僕は留守を守る二人に、見知らぬ者が来たら絶対にドアを開けないよう厳重に忠告し、再びマンションへと向かう支度を整えた。
「わたしも一緒についていきたいな」
「ダメだよ、雪乃。君にはベランダの排水管を登る体力はないし、外は危険すぎる。大切な君を危ない目に合わせたくないんだ」
「あのね……なんだか、すごく嫌な予感がするの。だからお願い、置いていかないで……っ」
「あと数日、準備が整うまで待ってほしい。必ず迎えに来るから」
「……わかったよ。気をつけてね」
出掛けに雪乃が駄々をこねたが、優しく宥めて何とか納得させ、僕は岡田のメルセデスへと乗り込んだ。

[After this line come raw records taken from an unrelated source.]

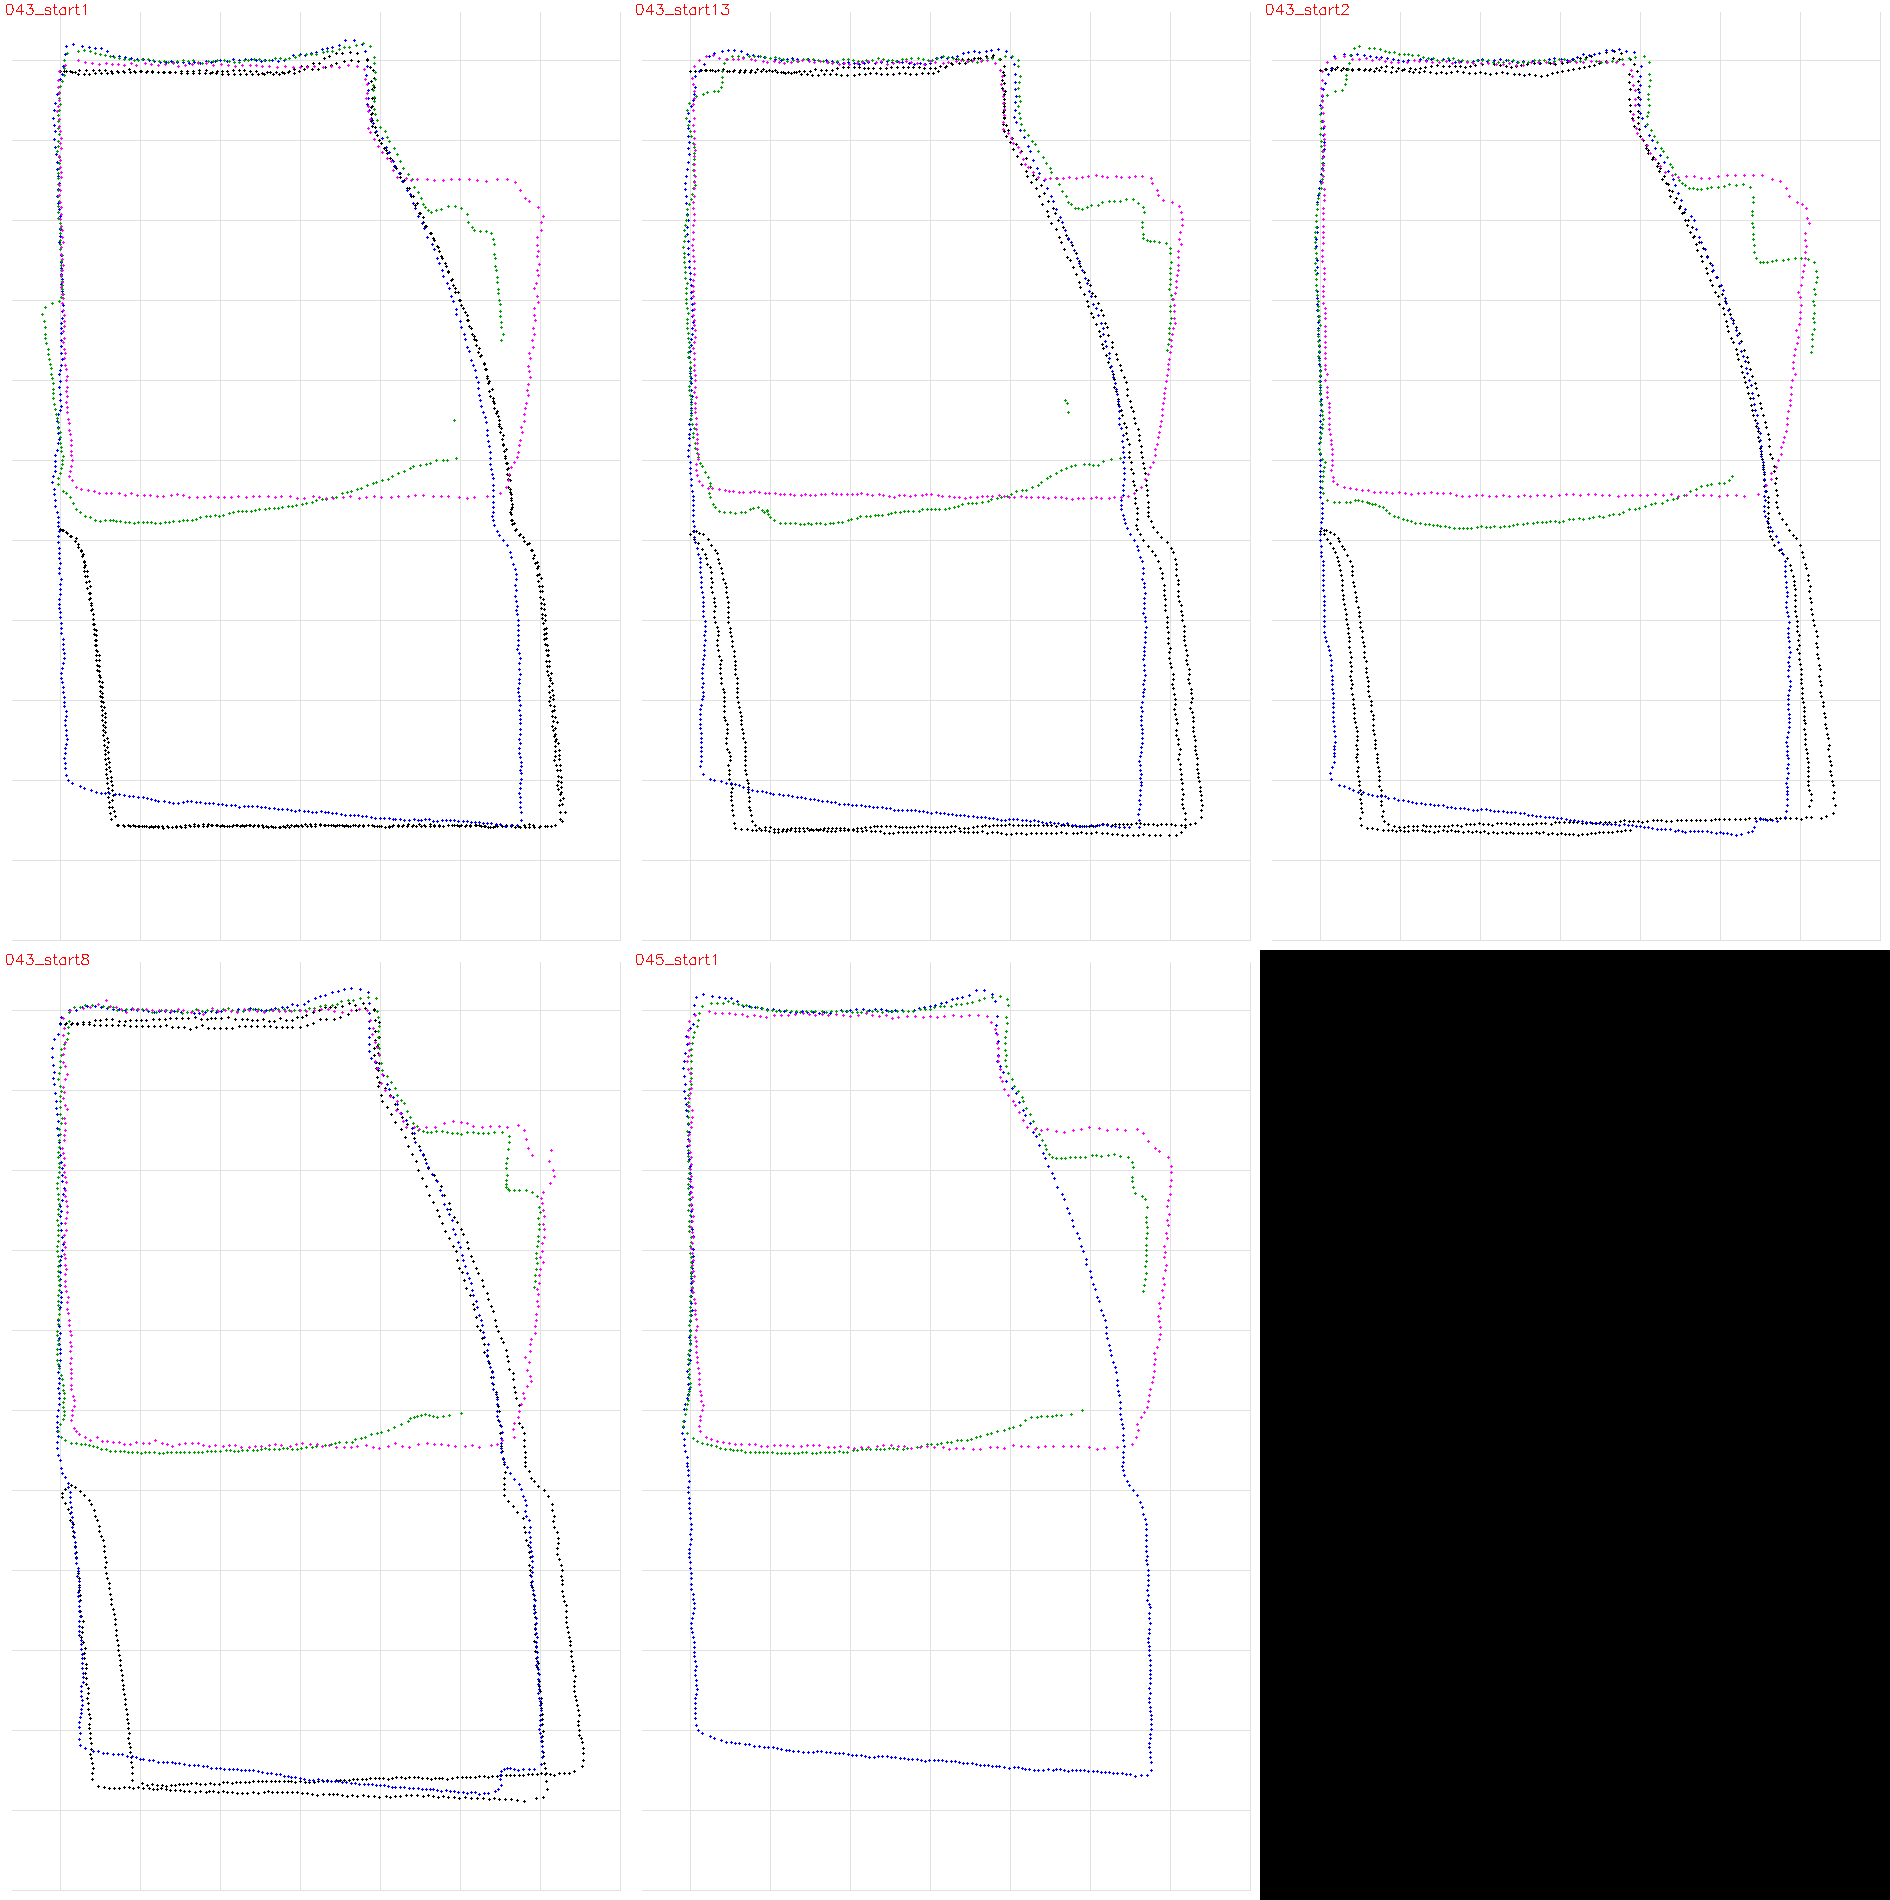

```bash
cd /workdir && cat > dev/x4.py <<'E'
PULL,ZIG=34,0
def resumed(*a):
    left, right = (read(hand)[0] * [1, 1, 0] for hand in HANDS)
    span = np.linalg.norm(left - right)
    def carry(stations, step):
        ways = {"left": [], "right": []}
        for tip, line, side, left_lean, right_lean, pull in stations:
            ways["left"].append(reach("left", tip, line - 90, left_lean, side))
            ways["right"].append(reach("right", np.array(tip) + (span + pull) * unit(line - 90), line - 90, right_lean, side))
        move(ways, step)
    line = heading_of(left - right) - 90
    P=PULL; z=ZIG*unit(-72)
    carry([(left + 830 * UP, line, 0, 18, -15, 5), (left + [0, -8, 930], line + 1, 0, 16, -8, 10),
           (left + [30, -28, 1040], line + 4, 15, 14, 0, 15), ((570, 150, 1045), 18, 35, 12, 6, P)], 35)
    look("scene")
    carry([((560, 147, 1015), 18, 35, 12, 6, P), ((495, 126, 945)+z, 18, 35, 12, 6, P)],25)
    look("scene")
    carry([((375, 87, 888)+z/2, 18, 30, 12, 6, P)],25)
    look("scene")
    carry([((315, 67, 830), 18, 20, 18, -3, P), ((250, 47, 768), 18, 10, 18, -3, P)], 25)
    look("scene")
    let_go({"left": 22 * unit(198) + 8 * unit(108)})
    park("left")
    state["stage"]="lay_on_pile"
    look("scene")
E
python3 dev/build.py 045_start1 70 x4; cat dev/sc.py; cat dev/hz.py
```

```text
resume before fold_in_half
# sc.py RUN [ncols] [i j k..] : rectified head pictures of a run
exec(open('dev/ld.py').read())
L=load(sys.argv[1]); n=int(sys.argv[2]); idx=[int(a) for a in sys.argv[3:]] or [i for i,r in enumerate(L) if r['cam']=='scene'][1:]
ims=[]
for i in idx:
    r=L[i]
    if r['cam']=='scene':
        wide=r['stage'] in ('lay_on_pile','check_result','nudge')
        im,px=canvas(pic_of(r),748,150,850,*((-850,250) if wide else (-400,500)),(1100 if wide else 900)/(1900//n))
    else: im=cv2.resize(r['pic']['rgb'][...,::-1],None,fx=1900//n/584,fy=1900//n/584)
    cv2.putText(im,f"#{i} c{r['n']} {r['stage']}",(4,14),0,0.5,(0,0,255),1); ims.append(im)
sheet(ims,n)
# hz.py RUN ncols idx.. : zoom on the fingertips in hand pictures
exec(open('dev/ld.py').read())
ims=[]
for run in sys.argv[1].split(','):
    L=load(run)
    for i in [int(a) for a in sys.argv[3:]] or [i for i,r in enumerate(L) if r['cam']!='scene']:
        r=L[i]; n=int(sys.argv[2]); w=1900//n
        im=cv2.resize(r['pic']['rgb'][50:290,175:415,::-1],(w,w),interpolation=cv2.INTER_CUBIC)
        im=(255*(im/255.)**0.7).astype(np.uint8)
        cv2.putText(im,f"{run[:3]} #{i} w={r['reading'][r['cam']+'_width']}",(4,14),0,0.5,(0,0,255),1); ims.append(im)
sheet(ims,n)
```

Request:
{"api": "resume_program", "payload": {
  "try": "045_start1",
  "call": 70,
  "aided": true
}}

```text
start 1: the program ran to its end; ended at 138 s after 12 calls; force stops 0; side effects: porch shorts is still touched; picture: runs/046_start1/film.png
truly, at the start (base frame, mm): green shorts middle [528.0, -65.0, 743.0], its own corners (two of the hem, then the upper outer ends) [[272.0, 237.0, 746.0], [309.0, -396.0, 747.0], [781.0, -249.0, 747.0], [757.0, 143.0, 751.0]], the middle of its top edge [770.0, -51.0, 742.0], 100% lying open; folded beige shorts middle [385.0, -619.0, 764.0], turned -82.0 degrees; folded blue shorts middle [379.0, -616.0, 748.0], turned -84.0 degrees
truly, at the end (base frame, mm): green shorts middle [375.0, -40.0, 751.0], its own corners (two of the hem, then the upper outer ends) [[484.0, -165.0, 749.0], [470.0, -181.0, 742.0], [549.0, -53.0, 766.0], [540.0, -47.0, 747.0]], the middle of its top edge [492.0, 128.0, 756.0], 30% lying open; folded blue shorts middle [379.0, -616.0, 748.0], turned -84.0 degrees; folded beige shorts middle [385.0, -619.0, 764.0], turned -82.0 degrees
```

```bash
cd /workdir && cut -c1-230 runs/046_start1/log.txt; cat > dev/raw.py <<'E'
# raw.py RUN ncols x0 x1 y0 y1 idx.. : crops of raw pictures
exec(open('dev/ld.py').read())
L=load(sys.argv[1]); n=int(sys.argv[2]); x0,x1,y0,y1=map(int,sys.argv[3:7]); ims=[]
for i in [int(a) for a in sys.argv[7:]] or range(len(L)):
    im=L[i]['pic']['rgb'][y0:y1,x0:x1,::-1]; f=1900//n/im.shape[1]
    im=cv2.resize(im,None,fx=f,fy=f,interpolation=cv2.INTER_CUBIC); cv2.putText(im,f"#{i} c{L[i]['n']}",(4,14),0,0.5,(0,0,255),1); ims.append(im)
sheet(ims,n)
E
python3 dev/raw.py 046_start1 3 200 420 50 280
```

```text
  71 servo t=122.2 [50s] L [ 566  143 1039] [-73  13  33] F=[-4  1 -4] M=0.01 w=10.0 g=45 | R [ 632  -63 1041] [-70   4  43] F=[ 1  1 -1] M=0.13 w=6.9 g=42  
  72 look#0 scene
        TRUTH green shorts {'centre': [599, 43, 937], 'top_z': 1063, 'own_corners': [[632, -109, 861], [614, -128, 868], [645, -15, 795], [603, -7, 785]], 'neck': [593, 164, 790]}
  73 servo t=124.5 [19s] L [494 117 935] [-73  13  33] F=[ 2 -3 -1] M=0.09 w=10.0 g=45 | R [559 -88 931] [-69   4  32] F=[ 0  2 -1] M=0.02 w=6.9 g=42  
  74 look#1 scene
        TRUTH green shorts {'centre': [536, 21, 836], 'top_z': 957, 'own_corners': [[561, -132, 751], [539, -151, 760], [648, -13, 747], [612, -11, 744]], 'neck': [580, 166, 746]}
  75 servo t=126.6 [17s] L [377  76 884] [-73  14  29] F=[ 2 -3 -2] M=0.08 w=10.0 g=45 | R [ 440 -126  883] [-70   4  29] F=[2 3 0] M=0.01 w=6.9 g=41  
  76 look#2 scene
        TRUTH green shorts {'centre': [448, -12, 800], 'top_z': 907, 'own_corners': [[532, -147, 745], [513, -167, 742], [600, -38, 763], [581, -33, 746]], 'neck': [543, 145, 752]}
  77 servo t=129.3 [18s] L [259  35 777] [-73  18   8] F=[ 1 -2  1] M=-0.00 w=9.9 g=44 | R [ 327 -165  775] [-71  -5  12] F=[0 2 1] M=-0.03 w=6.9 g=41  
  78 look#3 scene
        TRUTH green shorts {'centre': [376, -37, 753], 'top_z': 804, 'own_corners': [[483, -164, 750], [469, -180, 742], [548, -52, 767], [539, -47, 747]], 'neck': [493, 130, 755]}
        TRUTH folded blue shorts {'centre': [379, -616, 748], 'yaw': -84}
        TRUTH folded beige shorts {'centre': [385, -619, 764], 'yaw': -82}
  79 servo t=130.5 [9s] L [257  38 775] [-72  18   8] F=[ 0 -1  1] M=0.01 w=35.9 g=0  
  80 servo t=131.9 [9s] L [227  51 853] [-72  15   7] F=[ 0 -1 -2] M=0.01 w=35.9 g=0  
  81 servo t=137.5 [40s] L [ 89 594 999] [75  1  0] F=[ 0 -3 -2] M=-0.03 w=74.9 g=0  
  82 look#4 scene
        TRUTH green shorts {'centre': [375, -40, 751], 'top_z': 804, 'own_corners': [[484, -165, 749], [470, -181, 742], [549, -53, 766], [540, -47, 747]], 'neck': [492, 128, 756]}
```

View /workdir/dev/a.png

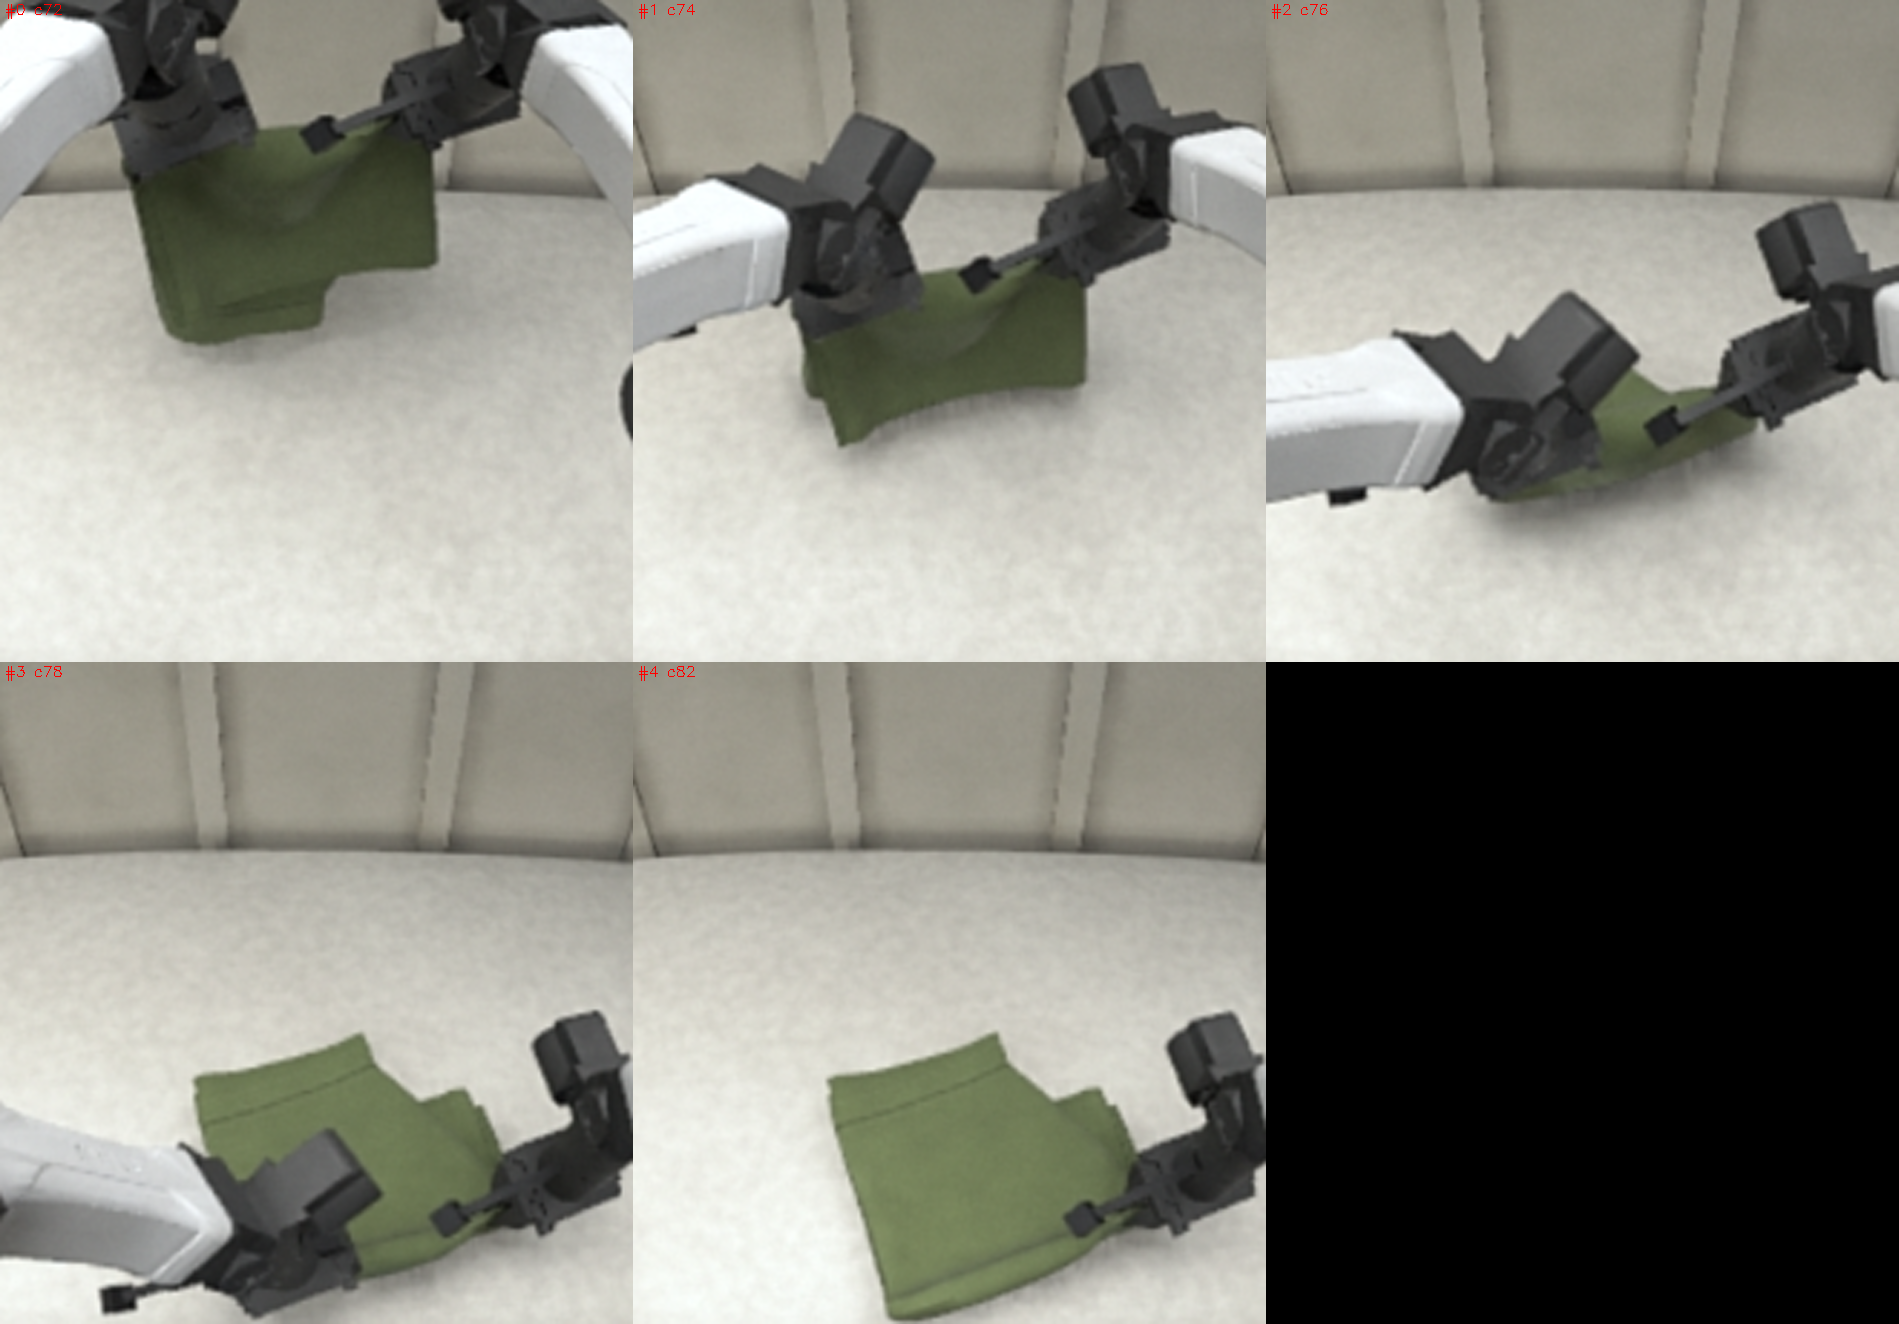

車を発進させてすぐに街の空気が昨日までとは決定的に異なっていることに気づいた。最大の違和感は、他に走行している車を複数台、見かけるようになったことだ。誰もが焦燥しきった顔でハンドルを握り、何処かへと暴走している。さらに、物陰からこちらの車を値踏みするような「人間の視線」が、肌にねっとりとまとわりつく。
マンションの敷地周辺にも、明らかにゾンビの数が増えていた。一刻も早く、上の階層への避難計画を進めなければならない。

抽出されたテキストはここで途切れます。